Дальше пошёл я вдоль улицы Ушинского в сторону ДК, где намечалась дискотека и всякое там антисоветское поведение. Долго шёл я вдоль этой самой улицы не потому, что ослаб там или совесть потерял. Нет, конечно же. Я шёл и думал о том времени, когда не будет войн и стяжательства, бессмысленного пьянства и продажной любви.
Вот в моей стране этого нет, а в странах частного капитала есть. Надо придумать такой вот луч специального назначения и выжигать в иных мозгах тлетворные мысли, которые не ведут к полётам в космос.
Ещё я думал, что сегодня Лизка даст себя поцеловать, а может быть и ещё чего даст. Про комсомольское собрание думал, где меня «разбирать» будут – как антисоциальное явление. Коллективом бороться будут с личностью и, я считаю, правильно. Впрочем, я знал, чем это закончится. Но не подозревал, что дурак – я.
Мне на эту лавочку садиться не стоило и всего делов-то. А я сел и даже глаза прикрыл, как в индийском кино. И не весна то была, а самая та, слякотная, серая осень.
Понятно, что прое*ал я многое, но обидно, что на дискотеку так и не попал. В милицию да, попадал, по парку бежал, стекло разбивал, яблоко в городском саду надкусывал.
Да я всю жизнь помню, полную подвигов и малодушия! Всю эту пламенную жизнь помню с падениями на ступеньки и пыльные лампочки в чужих подъездах. Женщин помню и поцелуи под ивой у речки. Тёплый живот и святые места помню. Только не жил я вроде, а тихо сидел на чёртовой лавочке с глазами, как в индийском кино. Я, наверное, спал.
И вот этой весной, сейчас вот, я проснулся и увидел, как две пьяненькие мадам тыкали друг другу в груди сумочками и хрипло говорили: «А ты вот, встань на моё место, послушай и пойми, что этого козла я видеть больше не могу…»
Чуть подальше, слева, усталый лысый гражданин пил пиво и шептал что-то тугое в окружающее пространство.

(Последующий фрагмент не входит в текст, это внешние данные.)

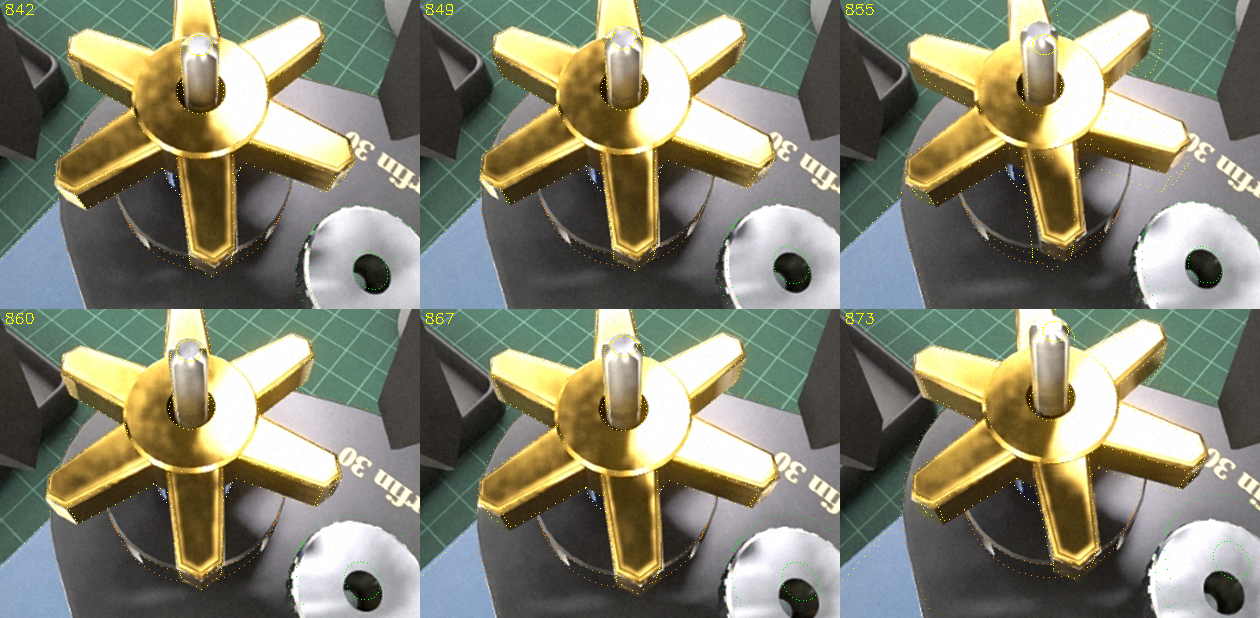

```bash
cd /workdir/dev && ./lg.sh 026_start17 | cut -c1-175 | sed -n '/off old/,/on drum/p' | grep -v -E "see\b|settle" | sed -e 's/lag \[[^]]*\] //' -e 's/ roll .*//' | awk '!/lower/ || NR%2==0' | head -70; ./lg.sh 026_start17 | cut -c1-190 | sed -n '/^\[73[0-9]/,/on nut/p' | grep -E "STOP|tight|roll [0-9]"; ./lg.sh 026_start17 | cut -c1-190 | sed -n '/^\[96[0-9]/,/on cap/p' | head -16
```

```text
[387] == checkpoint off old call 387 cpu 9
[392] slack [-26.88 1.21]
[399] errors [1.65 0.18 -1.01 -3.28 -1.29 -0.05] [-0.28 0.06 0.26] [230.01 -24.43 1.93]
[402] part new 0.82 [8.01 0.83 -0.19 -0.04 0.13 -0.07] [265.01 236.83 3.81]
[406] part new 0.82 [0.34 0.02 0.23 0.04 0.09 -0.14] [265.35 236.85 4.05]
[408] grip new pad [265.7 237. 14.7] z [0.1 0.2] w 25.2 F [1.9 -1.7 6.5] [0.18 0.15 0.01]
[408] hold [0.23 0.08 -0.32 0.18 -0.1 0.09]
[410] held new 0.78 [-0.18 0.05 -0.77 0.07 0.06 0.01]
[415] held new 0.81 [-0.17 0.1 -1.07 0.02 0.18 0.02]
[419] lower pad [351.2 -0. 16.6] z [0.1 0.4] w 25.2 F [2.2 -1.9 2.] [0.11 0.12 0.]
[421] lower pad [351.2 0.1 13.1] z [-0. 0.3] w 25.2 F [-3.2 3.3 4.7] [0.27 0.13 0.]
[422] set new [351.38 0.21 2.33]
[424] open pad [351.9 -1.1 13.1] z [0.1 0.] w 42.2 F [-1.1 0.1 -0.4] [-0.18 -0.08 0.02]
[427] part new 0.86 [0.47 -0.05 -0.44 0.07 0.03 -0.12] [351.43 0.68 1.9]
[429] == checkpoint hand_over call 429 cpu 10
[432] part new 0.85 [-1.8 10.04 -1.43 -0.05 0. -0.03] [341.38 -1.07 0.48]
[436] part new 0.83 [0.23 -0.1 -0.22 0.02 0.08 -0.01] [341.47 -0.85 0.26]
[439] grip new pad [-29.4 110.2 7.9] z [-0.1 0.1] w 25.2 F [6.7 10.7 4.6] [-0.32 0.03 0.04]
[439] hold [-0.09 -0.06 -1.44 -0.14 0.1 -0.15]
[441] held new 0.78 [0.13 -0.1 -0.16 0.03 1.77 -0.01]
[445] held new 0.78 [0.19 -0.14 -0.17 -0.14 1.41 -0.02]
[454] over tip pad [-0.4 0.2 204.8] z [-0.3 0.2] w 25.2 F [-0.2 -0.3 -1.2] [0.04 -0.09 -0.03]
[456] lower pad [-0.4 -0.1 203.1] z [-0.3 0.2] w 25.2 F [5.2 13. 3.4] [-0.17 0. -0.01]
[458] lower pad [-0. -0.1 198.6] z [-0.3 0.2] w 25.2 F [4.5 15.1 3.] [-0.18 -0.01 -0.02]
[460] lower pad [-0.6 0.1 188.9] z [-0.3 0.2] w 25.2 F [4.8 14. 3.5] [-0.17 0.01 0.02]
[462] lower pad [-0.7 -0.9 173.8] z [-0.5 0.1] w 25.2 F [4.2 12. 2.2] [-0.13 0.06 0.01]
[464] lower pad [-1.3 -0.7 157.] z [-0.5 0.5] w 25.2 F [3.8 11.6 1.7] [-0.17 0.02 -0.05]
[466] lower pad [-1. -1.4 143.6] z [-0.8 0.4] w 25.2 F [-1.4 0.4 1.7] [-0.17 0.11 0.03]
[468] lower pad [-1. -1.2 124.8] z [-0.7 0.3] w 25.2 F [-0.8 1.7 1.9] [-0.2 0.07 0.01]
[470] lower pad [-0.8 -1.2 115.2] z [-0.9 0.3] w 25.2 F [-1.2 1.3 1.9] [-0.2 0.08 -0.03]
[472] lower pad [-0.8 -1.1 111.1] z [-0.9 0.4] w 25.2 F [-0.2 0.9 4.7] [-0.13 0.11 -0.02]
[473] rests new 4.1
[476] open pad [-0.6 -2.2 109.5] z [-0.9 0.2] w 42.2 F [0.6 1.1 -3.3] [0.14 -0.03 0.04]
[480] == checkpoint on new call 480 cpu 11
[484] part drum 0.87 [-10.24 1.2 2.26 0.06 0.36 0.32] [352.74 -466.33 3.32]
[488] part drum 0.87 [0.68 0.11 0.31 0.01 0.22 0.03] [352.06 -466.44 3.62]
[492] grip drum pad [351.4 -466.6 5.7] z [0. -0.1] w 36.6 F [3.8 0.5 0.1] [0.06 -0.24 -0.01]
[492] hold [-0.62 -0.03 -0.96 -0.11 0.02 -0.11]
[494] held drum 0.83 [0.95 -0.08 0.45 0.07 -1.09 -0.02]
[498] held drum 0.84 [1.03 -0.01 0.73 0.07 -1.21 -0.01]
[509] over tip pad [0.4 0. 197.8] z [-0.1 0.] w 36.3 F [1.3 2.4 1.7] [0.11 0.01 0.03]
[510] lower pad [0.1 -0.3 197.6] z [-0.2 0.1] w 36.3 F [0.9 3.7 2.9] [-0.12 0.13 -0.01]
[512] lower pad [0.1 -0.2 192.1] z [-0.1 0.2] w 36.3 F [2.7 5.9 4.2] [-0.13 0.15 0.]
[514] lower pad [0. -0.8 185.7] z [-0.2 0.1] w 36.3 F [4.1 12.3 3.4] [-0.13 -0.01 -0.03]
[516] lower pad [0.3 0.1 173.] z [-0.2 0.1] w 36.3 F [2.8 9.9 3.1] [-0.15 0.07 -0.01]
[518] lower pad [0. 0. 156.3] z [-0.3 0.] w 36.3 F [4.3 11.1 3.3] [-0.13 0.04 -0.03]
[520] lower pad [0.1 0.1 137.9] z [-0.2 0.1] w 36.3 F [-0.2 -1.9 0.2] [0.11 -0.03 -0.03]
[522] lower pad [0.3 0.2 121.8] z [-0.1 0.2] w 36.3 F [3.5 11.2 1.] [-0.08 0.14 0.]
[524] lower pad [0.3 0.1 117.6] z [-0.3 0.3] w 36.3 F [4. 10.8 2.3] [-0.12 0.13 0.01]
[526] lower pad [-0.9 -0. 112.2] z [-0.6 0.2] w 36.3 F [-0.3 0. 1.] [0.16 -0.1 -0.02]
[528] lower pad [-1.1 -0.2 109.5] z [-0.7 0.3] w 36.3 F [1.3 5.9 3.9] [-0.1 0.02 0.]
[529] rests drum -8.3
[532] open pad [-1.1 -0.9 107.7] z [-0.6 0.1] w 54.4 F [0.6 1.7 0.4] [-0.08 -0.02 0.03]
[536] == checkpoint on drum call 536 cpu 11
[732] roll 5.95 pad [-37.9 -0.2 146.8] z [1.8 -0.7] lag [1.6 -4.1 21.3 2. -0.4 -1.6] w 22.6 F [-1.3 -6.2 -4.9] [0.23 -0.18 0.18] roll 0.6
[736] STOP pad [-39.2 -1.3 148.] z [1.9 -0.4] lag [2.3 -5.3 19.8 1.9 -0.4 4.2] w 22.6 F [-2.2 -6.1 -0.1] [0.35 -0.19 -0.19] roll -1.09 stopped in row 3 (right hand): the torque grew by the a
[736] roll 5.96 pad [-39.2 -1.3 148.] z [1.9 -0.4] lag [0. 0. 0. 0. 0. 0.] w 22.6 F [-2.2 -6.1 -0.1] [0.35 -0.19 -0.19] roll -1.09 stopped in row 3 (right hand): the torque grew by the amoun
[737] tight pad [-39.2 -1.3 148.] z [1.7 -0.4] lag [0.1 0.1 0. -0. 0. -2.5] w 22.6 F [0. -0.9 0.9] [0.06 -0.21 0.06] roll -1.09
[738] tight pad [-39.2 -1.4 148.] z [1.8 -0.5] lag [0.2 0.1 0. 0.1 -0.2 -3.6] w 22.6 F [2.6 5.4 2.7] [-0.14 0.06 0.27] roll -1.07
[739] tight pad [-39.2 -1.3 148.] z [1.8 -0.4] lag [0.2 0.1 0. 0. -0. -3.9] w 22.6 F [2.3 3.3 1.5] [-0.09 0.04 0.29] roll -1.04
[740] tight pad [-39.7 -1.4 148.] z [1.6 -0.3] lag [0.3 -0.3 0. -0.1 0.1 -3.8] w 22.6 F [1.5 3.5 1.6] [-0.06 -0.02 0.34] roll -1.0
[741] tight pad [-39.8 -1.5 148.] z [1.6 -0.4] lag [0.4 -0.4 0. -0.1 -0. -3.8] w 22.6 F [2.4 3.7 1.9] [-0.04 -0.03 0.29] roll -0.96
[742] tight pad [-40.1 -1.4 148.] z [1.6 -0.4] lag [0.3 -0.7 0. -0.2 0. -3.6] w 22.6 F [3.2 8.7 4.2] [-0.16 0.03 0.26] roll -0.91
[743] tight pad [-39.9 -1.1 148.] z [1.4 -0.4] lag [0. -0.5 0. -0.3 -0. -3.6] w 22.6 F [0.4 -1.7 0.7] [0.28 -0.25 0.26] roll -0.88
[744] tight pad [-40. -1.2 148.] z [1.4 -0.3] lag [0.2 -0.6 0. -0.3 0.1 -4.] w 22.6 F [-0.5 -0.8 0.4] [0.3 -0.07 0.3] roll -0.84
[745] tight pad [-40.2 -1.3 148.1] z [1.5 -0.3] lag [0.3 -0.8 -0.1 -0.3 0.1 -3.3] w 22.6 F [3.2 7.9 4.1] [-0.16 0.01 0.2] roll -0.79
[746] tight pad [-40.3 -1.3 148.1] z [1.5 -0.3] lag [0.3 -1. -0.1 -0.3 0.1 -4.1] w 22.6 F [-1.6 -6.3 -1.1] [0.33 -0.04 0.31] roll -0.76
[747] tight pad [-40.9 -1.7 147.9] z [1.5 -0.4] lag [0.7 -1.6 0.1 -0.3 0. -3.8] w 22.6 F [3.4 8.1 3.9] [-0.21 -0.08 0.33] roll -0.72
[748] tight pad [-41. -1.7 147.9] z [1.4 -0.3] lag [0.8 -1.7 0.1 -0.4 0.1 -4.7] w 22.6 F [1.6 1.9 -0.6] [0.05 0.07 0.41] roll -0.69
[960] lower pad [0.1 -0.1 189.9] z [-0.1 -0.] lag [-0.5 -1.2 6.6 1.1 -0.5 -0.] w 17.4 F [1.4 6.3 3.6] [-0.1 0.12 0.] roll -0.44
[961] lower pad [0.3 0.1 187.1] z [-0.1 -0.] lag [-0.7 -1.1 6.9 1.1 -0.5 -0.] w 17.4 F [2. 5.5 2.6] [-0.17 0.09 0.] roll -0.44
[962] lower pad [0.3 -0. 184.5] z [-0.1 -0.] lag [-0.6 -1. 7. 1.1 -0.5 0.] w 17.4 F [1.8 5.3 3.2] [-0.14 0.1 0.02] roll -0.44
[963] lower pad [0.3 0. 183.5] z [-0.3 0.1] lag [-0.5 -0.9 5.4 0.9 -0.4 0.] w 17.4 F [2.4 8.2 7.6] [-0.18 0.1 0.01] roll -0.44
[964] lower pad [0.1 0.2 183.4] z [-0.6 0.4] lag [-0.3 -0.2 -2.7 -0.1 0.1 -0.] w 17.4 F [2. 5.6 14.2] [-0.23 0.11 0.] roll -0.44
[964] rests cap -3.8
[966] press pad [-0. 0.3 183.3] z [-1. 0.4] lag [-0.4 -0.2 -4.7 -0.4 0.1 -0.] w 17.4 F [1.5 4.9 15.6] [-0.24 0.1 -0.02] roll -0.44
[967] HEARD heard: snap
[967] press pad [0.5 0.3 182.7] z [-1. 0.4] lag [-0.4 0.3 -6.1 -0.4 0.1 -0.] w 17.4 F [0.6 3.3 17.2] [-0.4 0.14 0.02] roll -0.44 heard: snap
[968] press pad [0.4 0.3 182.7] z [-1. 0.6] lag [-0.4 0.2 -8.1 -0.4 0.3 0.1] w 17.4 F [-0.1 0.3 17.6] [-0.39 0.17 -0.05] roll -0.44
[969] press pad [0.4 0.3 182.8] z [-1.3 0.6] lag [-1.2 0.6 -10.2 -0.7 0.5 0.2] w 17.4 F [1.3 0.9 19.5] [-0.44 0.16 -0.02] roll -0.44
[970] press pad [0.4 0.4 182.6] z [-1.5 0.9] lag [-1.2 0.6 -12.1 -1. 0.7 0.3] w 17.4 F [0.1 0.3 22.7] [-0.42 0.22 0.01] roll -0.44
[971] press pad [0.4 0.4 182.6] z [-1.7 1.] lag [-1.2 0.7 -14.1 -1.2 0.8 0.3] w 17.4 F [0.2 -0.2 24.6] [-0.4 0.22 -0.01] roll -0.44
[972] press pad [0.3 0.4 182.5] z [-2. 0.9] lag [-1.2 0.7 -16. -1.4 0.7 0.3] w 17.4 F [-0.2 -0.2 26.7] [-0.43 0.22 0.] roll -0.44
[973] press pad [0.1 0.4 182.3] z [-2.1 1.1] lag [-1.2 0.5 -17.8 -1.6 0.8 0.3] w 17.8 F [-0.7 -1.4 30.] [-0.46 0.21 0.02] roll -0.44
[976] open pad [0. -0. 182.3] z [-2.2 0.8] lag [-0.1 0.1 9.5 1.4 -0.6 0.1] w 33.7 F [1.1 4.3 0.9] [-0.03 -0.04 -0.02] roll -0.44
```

Рядом с ним урчало такси, водитель которого играл на смартфоне в умную игру с какими-то кубиками.
Из вечерней пивнушки вышли трое в спортивных штанах, мятых толстовках и с пакетами в руках. Они потоптались у порога и, перейдя улицу, присели на лавочку супротив меня и тех двух гражданок. Мимо нас промчался призрачный байкер, словно внезапно обезумевший толстый шмель. А за киоском из тонированной «Приоры» заорали «Чёрные глаза-а-а». От этого стало ещё темней на улице моей. Те – трое с пакетами, уже глотали пойло и чавкали, словно собаки. Воняло рыбой и выхлопными газами.
Я всё-таки решил встать и продолжить начатую жизнь. Но в этот момент лысый гражданин с пивной бутылкой заорал на всю площадь: «Да пропади оно всё пропадом!»
С лавочек ему посоветовали заткнуться, а таксист отъехал метров на двадцать вниз по улице. Из «Приоры» захохотали кавказские пленники и мир снова вернулся в стойло.
А я подошел к женщинам и спросил:
— Кто из вас Наташа?
Наташ, к сожалению, не оказалось, даже Елизавет не было. Вот почему всегда так? Только подумаешь о любви, а выходит ерунда какая-то.
В это время к остановке подошёл автобус и распахнулся весь. Откуда-то справа подбежали растрепанные подростки и громко загрузились в салон. Автобус уехал в иные миры, а мы тут остались друг другу не интересные.
Вот хоть и проспал я долго, но в карманах у меня были деньги и деньги хорошие, для жизни после ухода автобуса.
— Э-э, пацаны! А сколько нынче стакан «самодельной» стоит? — спросил я у спортивных штанов.
— Пятьдесят рублей, — ответили штаны.
— А вон в том кабаке водка есть?
— Есть, но дорого.
Я пошёл туда, где дорого, где мигают цветные лампочки и пахнет винегретом. Там мне налили водки. И только тогда я понял, чего не хватает миру и весне. Да красок, смеха и необременительного мордобоя! Поцелуев не хватает и милицейских или полицейских голосов.
Я прикупил всякого достойного алкоголя, вкусных закусок и вернулся к лавочкам, полный благодати и всепрощения. Я знал, что больше не присяду на лавочку никогда и ни по какому поводу.
— Люди вот вам всё и выкиньте свое пиво в урны, — сказал я, преподнося дары.
И люди повернулись в нужную сторону и весна приказала дождю заткнуться, чтобы не мешать.
Ну, не мне вам рассказывать, как пьют незнакомые прежде люди. Наверняка, вы пили с посторонними и говорили о бабах. А если рядом были бабы, то вы пили за них в надежде подъе*нуться за киоском «Роспечати» – с той весёлой блондинкой, например.
Скоро на лавочках заспорили о правительстве и об ОСАГО.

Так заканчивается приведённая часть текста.